I have seen Bonddad like posts on Dkos and there are more pom pom cheerleaders going on there for those while diaries from BonSwern are outright attacked. I stopped going there when I started to read about a movement to stop what the in crowd viewed as attacks on the cheerleaders etc. They only want to represent one POV. There is a gang mentality there.
When the economy starts rebounding I'll be the first one to leap for joy. Right now the stimulus has focused on union jobs at the municipal and construction level which don't help me at all. The private sector middle class taxpayer and independent business people are left in the cold.
I have a question though regarding this deflationary period.
If they are printing money as fast as possible and it appears they are and it appears the Fed has a private set of books that we never see (Bloomberg over $9 trillion unaccounted for at the Fed).

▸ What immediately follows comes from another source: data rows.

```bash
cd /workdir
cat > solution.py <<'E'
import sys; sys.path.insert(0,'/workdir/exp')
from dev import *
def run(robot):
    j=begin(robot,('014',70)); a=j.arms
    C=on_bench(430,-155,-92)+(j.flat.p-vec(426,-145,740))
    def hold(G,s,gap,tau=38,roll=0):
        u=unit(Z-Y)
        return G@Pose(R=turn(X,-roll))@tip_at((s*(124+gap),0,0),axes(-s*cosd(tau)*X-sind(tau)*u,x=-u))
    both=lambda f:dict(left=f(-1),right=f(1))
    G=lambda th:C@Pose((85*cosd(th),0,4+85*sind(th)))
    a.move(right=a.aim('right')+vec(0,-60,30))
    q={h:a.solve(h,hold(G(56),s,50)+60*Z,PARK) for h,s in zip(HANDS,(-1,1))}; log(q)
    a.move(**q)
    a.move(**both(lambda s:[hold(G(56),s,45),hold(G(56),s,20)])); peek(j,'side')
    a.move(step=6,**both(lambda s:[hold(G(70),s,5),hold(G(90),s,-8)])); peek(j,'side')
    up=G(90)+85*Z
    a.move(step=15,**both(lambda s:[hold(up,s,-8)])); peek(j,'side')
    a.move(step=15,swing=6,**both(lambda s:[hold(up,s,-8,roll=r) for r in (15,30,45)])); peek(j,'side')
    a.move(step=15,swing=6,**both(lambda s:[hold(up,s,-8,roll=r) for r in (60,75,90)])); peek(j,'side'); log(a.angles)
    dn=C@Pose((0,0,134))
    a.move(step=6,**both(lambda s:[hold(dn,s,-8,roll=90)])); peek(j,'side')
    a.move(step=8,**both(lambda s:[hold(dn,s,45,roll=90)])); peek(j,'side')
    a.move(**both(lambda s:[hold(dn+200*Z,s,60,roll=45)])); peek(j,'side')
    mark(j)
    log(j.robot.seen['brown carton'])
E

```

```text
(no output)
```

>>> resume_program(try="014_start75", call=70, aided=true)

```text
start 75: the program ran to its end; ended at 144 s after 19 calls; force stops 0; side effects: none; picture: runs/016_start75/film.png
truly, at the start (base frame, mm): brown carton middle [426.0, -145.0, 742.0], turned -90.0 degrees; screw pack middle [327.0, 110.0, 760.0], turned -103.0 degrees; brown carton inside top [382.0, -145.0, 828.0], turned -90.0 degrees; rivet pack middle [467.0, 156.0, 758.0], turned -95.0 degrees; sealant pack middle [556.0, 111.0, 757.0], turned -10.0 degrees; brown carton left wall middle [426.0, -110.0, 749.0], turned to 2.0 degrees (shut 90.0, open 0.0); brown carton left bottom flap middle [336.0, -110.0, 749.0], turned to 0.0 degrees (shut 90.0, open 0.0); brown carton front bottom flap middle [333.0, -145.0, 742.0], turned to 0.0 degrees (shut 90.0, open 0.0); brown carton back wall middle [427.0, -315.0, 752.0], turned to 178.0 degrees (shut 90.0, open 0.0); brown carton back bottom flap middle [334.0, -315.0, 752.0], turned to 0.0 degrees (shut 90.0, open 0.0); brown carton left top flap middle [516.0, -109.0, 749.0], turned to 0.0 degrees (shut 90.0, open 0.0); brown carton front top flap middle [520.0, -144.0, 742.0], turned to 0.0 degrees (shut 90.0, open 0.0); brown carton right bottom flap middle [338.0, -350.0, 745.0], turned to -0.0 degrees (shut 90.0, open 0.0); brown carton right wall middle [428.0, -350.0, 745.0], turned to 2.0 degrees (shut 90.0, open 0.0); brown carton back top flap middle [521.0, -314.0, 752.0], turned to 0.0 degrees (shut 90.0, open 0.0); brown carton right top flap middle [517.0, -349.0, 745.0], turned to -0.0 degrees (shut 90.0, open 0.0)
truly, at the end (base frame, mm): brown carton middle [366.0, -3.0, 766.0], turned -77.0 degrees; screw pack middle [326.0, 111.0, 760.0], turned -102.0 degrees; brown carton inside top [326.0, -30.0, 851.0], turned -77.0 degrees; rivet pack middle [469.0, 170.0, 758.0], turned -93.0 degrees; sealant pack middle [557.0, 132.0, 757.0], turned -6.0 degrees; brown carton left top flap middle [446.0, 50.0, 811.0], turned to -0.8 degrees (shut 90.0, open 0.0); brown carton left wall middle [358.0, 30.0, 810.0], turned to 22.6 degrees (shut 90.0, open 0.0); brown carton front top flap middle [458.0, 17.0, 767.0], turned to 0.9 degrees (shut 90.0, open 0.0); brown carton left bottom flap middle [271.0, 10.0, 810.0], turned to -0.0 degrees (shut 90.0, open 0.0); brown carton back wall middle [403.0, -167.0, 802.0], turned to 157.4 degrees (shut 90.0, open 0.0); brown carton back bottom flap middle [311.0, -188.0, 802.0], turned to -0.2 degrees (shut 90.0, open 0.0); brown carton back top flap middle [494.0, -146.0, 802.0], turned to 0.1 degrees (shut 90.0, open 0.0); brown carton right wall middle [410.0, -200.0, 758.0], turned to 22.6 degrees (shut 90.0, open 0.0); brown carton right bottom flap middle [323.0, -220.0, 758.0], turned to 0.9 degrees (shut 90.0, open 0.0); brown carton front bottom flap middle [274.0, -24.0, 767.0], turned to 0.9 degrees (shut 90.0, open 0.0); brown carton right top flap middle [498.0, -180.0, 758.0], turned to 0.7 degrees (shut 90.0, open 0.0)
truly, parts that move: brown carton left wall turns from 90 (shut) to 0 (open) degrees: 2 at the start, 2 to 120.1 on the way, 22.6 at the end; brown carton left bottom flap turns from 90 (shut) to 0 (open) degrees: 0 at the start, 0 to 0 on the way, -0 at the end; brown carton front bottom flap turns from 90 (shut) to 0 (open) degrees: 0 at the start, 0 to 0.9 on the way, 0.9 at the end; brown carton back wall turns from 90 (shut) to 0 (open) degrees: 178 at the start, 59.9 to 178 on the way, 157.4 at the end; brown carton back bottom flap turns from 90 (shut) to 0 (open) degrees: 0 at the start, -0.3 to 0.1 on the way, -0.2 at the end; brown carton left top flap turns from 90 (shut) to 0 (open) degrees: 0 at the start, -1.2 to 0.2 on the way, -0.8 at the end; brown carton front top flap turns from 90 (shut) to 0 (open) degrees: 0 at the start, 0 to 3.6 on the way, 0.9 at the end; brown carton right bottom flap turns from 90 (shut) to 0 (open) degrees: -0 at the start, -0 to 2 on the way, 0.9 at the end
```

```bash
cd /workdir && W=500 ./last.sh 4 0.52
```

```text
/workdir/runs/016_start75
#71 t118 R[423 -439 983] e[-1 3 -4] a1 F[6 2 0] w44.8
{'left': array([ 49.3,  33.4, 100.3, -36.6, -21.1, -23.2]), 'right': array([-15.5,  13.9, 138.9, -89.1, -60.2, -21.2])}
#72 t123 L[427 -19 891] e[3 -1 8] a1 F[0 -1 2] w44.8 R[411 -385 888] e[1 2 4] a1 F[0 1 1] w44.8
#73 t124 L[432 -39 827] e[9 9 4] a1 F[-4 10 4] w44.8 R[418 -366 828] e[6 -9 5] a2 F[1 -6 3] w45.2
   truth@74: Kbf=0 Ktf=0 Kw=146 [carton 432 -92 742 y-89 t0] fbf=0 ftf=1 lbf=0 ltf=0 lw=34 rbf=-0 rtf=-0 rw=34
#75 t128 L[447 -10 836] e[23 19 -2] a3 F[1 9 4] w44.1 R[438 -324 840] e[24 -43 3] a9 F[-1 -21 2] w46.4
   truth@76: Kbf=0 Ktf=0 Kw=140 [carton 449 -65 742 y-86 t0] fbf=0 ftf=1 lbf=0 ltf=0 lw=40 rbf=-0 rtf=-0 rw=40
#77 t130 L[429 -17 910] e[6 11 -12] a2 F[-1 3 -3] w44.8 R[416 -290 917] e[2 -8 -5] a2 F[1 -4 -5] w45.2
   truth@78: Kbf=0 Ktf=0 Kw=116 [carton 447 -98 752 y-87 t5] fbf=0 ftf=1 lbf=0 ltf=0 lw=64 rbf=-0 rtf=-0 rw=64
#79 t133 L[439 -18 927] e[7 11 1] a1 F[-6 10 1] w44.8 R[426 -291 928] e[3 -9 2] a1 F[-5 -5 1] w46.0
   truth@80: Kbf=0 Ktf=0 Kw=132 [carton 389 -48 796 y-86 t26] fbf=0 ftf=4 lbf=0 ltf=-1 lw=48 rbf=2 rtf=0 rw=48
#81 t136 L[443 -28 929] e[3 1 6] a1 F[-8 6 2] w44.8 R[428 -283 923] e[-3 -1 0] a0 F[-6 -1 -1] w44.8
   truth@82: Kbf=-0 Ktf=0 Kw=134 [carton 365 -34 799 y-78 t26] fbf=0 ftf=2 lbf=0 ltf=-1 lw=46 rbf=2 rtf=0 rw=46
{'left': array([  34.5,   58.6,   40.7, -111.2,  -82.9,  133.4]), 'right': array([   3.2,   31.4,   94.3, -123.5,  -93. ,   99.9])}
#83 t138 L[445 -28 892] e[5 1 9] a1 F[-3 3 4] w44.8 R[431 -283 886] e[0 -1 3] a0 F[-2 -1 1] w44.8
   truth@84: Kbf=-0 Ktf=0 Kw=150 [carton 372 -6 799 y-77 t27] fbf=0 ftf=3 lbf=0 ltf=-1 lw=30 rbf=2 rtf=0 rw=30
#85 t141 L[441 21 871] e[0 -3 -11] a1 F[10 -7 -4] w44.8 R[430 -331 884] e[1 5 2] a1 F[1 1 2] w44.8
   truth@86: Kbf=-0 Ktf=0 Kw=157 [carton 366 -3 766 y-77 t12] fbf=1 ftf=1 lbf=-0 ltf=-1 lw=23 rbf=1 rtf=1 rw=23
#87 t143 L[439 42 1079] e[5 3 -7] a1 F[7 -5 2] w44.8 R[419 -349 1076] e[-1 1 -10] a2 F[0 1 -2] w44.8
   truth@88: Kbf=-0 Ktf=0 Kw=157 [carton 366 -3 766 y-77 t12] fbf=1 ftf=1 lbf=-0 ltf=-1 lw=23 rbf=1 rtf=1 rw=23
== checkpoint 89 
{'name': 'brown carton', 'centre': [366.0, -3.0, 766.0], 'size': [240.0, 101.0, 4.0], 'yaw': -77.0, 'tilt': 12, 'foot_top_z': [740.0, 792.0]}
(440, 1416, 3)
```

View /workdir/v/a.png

How is the money supply contracting?
On a larger scale I see that when Bernanke started raising interest rates during his tenure the economy started to tank. He is holding them at zero and they are propping up banks left and right but Wall Street is now stuck in neutral so there is more and more money and its worth less because really even commodities which have gone up this year appear to have hit a wall. I guess technically when the amount of dollars is increasing and the commodities based on dollars is flat thats deflation but the money supply is expanding still. Its an odd situation isn't it?
Stupak (yes I know, surprise, suprise) but I don't understand why they cannot regulate all derivatives, period and this amendment seems to pull more out from exemptions.
Its one thing to have regulation effect the cost of production or cost of doing business to an excessive point but that is incredibly different from a situation where regulating something simply effects the size of the profit margins from that activity. The latter situation certainly doesn't outweigh the benefits of the potential regulations.
RebelCapitalist.com - Financial Information for the Rest of Us.
Frank is arguing against this amendment which (once again) redefines those being required to be regulated on derivatives. This "seems" to be sponsored by U.S. manufacturing, who do hedge against sudden price changes in raw commodities, energies.
I don't know which one is worse, first I heard of this, not sure why a regulated OTC derivatives market would hurt them and so on.
Def. of major swap participant. On the other hand, if there is an exemption I imagine GS would want to be recategorized as a U.S. manufacturing company. ;)
Many end users are extending derivatives beyond simply hedging they are making it into a profit center.
RebelCapitalist.com - Financial Information for the Rest of Us.
I'm referring to the tirade being spewn at us because of the call out by midtowng.
Well, there are a lot of stats, in particular employment statistics, that really need to be updated to accurately reflect the real state of the labor market, no doubt.
I think on EP, we try to look at the actual stats released from the gov. and reach our own conclusions as well as examine discrepancies. i.e. we don't buy into the MSM cheerleading headlines here.
Because of the Internets, one can get access to a slew of raw data.
We're focus on the facts, policy, stats, bills so if you want to say you're disappointed in Obama who voted and supported him, you're in good company.
I think I'm the odd duck out in terms of really sitting out on the Pres. election because I didn't like anybody.
Anyway, I'm trying to stop the "other party" smear campaign that we don't look at statistics, EIs, reports, raw data and so on. We do indeed.